In a case against Compete, a web analysis company that uses web tracking software (Compete Toolbar) to collect personal data without disclosing the extent of what it collects the FTC has ordered that in future the company must obtain consumers express consent. The company captured: usernames and passwords; searches conducted; credit card and financial account information, security codes and expiry dates; social security number and more.

In another recent case the FTC found seven “rent to own” firms using DesignerWare software spied on their renters by using so called “location tracking software” that captured screen shots, key stroke logging and activated and took web can pictures of users all without notice or consent. The software also contained a “kill switch” that could be used to disable the computer if payments were late.

Even Google got caught in September 2012 and had to pay a record setting penalty of $22.5M to the FTC over circumventing Apple’s Safari browser (iPad, iPhone and Mac) by placing cookies which delivered targeted advertisements to users. “No matter how big or small all companies must abide by FTC orders… and keep their privacy promises…” See iTwire story

So serious is the FTC that they have just fined developers of Path, a social networking app US$800,000 for collecting personal information from children without parental consent by interrogating users mobile address books. FTC has a special US Children’s Online Privacy Protection Act (COPA) that helps to protect children under 13 years.

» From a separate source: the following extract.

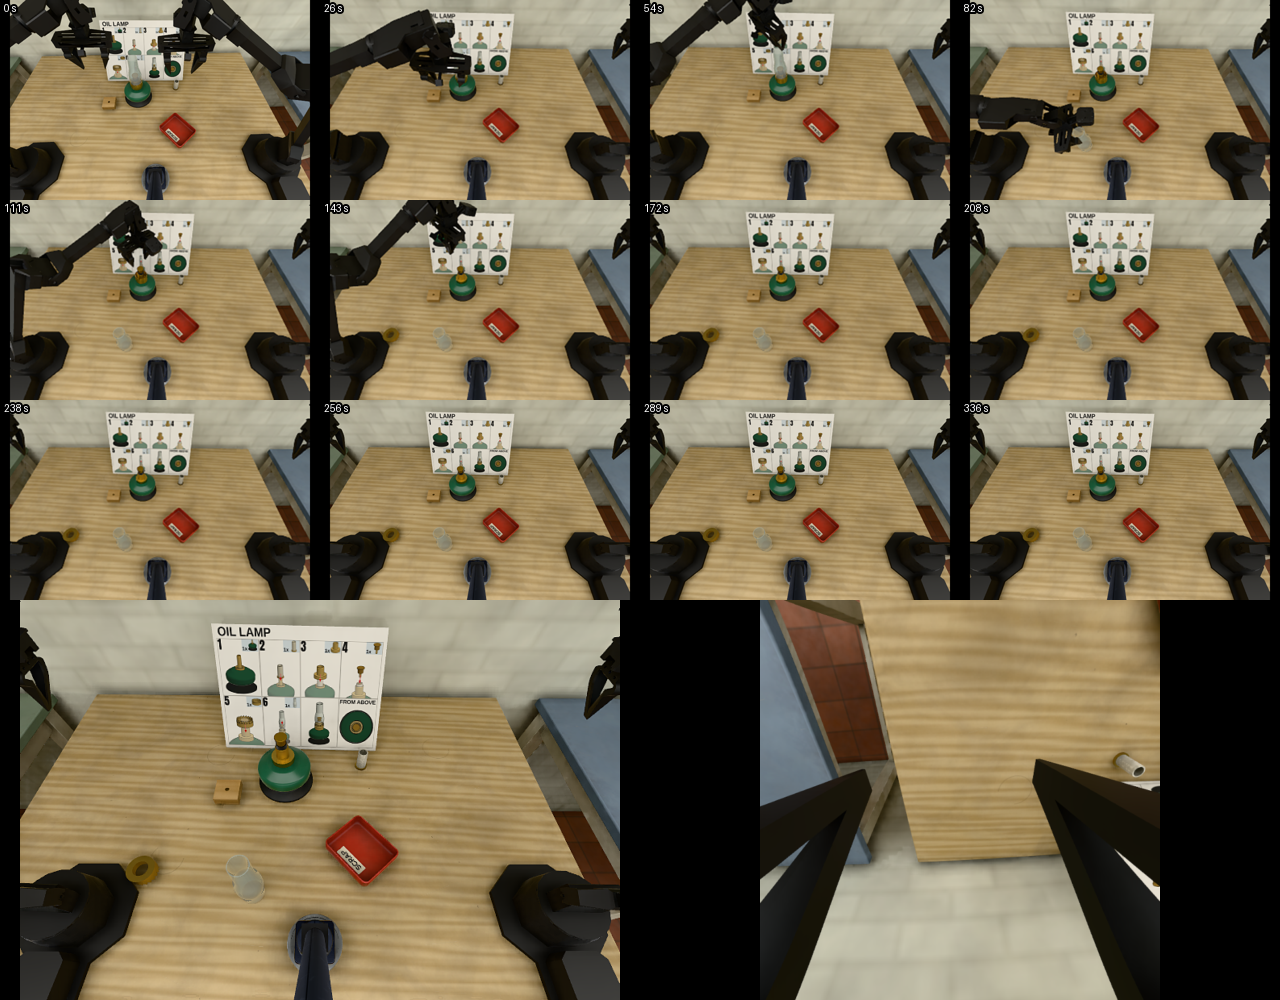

The FTC is now looking at privacy issues for mobile apps (smartphones and tablets). The issue has only started since smart mobile computing devices have virtually dominated phone sales. See iTWire story

Staff have prepared a string of recommendations titled “Building Trust Through Transparency” which if implemented would ensure that smart phones include a “do not track” feature. The majority of recommendations are about informing the consumer what information is collected to allow them to make an informed decision – do you care if location data is collected to give you a list of local restaurants?

Implementing the FTC policy won’t be easy. At the top end it will require mobile phone OS makers (Apple, Google, Microsoft and Blackberry) to secure the system API’s against data leaks from geolocation, contact lists, calendar information and photos etc. API’s will need to inform the user if an App is trying to access such data. A great suggestion was that the OS makers develop a dashboard system that analyses what Apps access and to provide a “one button” do not track facility.

At the next tier the App developers, advertising networks and analytics companies will most likely lose access to the data that has made them a lot of money. Recommendations included having a plain simple disclosure policy – what is collected and what it is used for. Apps would also be required to alert the user and obtain “just in time” consent before use.

Even ISP’s and Telco’s will be drawn into the web needing to ensure compliance.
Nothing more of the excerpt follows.